Letting your classic car sit is a recipe for disaster. I got lucky.

Conner Golden

If you delve into the comment section on an episode of Tom Cotter’s Barn Find Hunter series on Hagerty’s YouTube channel, you’ll find that some enthusiasts view the dusty, moldering expanses of Mopars and Mercurys less as an exciting archeological survey of unearthed automotive riches and more as a cautionary tale: Drive and enjoy your cars, lest they rot.

A noble sentiment. But not all enthusiasts are privy to space, storage, cash, a reliable shop, or a combination of all these factors. Some cars are one big bill away from being parked for decades. Or, maybe not so big—life has a way of pouring coolant in our oil from time to time.

Ask me how I know. Or maybe ask my 2002 Porsche 996 Carrera that, until two weeks ago, was an inoperable and very dirty albatross around my neck.

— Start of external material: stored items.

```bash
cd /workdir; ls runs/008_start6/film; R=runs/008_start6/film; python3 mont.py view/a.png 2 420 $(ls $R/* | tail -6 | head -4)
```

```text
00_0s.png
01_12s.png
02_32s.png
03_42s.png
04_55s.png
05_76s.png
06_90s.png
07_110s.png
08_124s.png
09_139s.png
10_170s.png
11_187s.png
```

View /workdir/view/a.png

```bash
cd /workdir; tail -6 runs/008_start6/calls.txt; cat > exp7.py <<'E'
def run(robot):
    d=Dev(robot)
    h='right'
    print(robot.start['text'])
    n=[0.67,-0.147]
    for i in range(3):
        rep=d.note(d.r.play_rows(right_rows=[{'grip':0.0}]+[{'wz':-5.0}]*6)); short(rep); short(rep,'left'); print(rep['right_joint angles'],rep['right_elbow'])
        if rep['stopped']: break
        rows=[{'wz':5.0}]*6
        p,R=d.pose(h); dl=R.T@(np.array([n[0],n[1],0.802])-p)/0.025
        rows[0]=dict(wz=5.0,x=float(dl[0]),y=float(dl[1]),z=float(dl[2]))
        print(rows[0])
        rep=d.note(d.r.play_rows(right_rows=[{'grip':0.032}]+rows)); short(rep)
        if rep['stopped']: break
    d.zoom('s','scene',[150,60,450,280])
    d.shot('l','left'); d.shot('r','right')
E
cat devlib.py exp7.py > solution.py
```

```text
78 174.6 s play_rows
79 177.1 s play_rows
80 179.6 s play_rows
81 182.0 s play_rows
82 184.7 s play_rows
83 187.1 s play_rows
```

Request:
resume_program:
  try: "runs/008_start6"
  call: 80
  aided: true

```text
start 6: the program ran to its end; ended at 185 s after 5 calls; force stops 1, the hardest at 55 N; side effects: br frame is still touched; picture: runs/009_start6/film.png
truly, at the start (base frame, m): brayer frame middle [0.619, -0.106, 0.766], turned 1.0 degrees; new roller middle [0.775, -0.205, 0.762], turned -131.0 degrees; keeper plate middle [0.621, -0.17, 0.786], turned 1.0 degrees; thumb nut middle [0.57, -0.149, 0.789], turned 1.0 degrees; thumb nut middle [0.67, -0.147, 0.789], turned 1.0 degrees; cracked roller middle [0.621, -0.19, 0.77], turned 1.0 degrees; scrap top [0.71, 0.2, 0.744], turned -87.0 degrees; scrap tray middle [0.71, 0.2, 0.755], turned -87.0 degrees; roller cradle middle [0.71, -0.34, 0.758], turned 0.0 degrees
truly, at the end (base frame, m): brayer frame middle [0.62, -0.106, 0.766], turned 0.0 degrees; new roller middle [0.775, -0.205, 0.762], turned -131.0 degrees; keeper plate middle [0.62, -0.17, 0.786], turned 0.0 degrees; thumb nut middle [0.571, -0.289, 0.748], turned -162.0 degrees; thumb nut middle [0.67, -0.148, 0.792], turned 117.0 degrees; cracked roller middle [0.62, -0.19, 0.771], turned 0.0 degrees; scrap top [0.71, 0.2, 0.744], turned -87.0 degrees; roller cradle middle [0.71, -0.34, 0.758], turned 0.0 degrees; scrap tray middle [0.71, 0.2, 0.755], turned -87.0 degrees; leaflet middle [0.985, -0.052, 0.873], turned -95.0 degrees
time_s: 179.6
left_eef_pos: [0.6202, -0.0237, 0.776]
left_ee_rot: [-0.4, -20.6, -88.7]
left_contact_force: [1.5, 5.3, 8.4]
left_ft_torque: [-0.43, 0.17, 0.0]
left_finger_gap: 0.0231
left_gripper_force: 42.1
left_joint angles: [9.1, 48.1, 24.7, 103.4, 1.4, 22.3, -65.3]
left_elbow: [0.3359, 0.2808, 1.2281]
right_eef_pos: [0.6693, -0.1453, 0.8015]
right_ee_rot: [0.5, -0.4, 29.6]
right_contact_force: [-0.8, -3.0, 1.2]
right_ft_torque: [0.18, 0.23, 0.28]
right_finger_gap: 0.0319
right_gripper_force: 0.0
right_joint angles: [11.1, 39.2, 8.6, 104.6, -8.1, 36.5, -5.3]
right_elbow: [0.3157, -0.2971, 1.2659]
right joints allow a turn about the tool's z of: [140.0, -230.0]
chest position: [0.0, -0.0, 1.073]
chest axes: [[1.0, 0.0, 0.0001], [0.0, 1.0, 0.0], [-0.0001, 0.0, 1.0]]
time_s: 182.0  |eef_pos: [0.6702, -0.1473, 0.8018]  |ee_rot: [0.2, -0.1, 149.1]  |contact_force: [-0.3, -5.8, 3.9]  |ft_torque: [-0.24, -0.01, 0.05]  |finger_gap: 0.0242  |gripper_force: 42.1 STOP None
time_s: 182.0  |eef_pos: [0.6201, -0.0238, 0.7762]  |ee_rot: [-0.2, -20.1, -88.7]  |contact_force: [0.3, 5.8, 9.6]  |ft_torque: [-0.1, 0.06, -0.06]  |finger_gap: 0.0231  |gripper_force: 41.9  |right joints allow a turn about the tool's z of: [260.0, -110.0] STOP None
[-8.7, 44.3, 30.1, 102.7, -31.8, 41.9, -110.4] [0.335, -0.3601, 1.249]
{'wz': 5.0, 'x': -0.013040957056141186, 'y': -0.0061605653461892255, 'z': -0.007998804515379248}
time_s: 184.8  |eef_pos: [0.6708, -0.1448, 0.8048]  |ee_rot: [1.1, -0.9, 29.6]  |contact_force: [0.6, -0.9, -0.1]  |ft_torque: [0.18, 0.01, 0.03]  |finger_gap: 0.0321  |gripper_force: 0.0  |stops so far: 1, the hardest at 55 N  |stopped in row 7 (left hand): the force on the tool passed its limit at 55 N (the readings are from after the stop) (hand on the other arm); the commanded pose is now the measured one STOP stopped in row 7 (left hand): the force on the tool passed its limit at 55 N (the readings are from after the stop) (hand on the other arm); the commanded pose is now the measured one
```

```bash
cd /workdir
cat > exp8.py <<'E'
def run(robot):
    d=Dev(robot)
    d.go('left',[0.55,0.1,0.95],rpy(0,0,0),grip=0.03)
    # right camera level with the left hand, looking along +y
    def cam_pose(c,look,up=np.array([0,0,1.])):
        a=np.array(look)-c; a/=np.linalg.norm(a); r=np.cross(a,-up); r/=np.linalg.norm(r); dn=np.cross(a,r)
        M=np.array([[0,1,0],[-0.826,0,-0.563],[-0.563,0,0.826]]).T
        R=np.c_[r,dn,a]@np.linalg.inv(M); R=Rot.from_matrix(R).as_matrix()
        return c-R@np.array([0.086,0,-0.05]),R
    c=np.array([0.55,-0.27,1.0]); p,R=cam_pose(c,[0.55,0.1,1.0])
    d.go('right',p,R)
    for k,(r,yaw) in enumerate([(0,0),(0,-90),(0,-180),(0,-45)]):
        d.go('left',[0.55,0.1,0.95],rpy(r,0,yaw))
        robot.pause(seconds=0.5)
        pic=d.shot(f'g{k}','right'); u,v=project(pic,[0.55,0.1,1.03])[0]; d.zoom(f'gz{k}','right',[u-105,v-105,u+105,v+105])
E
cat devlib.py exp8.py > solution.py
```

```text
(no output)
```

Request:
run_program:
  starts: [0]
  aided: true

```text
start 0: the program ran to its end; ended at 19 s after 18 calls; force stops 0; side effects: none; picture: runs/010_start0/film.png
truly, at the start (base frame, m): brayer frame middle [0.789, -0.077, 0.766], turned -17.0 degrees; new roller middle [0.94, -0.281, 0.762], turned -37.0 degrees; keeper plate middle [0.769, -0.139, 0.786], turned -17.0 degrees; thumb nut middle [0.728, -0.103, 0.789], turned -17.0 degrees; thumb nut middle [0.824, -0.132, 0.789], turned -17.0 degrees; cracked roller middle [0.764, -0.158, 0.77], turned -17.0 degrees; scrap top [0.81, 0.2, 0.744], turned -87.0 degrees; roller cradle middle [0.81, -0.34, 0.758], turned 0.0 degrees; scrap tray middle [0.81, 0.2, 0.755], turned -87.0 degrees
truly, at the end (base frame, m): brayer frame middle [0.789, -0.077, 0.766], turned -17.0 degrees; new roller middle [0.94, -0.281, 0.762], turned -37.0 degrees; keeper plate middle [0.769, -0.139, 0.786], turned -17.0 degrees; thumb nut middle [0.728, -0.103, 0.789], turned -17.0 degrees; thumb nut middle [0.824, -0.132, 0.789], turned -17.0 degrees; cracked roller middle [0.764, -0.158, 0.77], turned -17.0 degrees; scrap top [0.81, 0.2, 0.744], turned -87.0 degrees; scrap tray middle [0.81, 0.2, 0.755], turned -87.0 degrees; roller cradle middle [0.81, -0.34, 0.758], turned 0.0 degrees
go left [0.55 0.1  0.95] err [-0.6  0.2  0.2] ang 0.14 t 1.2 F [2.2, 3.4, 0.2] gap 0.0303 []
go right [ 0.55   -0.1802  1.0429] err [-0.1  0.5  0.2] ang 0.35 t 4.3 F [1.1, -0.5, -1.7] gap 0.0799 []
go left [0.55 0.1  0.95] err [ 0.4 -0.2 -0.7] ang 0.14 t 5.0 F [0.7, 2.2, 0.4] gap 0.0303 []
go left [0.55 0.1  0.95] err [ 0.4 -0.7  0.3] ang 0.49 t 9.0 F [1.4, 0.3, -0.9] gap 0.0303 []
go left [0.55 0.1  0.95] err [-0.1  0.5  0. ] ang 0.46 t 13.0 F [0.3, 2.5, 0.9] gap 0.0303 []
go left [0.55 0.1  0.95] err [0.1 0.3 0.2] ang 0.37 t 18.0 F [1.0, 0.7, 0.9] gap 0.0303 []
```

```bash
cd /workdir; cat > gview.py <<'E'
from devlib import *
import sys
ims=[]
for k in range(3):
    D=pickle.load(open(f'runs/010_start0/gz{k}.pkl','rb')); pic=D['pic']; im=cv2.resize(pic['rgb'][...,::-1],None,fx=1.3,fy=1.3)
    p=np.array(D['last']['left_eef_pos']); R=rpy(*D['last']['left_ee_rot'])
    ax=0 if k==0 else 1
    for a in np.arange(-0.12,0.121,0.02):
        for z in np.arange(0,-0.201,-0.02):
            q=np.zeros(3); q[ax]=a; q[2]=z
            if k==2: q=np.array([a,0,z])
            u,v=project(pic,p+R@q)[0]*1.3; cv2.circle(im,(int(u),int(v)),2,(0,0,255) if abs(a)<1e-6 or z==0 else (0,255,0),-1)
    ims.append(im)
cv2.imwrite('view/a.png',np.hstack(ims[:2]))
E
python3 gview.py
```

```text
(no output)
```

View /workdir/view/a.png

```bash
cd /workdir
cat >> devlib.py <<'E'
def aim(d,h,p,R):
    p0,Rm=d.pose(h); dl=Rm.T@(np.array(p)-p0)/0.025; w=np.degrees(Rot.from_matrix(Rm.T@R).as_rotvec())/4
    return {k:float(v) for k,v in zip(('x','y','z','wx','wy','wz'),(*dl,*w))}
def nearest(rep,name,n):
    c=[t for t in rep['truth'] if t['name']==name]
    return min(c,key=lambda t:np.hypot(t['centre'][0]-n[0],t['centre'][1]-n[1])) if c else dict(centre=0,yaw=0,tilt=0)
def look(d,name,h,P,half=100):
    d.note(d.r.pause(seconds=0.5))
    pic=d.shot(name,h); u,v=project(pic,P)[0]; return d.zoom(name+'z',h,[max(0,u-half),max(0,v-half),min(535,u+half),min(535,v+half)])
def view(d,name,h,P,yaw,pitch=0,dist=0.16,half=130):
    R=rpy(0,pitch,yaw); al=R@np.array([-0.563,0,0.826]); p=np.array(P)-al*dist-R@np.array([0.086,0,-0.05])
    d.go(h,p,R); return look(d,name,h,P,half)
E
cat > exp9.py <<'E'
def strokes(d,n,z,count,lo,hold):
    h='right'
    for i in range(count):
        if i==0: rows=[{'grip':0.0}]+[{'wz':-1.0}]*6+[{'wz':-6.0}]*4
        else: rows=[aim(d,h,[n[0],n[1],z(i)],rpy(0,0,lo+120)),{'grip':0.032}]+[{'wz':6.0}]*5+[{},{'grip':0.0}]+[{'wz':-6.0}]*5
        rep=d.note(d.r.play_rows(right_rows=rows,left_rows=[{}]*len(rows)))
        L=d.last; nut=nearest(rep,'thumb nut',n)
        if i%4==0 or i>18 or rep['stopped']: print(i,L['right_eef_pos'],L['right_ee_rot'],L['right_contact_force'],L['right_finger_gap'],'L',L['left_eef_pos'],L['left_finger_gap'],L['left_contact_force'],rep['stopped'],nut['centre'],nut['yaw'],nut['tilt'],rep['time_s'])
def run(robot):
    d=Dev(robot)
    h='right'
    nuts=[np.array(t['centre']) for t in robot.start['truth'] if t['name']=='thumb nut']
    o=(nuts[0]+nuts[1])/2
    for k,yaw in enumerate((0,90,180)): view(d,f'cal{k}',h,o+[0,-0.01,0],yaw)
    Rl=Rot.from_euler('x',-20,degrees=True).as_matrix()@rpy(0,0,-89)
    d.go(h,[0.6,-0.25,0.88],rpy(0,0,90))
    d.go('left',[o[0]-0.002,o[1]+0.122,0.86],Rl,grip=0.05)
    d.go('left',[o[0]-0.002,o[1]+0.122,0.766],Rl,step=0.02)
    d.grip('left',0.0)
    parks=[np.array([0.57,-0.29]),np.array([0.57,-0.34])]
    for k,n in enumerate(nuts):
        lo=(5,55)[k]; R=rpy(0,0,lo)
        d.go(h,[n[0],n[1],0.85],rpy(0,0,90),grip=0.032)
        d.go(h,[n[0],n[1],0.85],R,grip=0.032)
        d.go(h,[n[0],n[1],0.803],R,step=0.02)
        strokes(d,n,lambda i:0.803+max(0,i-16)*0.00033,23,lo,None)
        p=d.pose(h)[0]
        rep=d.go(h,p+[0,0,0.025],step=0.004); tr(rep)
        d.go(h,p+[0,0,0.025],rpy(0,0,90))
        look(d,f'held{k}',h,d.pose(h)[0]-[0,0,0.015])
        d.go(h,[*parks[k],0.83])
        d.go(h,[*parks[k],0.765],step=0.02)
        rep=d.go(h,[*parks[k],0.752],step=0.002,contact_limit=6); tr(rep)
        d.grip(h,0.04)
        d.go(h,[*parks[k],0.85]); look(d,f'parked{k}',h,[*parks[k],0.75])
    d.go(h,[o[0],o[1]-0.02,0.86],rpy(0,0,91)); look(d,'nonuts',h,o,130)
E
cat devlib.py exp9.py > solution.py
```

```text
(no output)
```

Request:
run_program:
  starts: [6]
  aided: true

2002 Porsche 911 996 rear three-quarter
Conner Golden

The more a car sits, the more the problems, bills, and guilt compound. Prior to its recent resuscitation, I fed and nurtured an unbreakable loop of “I’ll get around to it when [X].” The variable input here is a rotation of [more money], [time], and/or [not lazy]. It sat for a little more than a full year before I decided to solve for [X].

Even six months in, I was sure I was screwed. I knew—I knew—the car would exit its dusty carport with rodent-gnawed wiring, congealed oil, locked brakes, varnished fuel, and a moldy interior. It wasn’t until over a full year in when I got a grim telehealth prognosis that lit a fire under my ass.

“What’s the worst thing you can do to a 996?”

I already knew the answer, but I had to ask. I’m a supplicant to my neuroses, and there was no way, no how I would finish my visit earlier this year to Flat Six Innovations without inducing a low-grade anxiety spiral. Jake Raby’s rural Georgia workshop is sanctum sanctorum for anyone emotionally involved with a Porsche 996, with Raby himself as the ultra-maestro behind what are inarguably the best M96 and M97 engine builds this side of Neptune. On the subject of 911 engines, his word is gospel.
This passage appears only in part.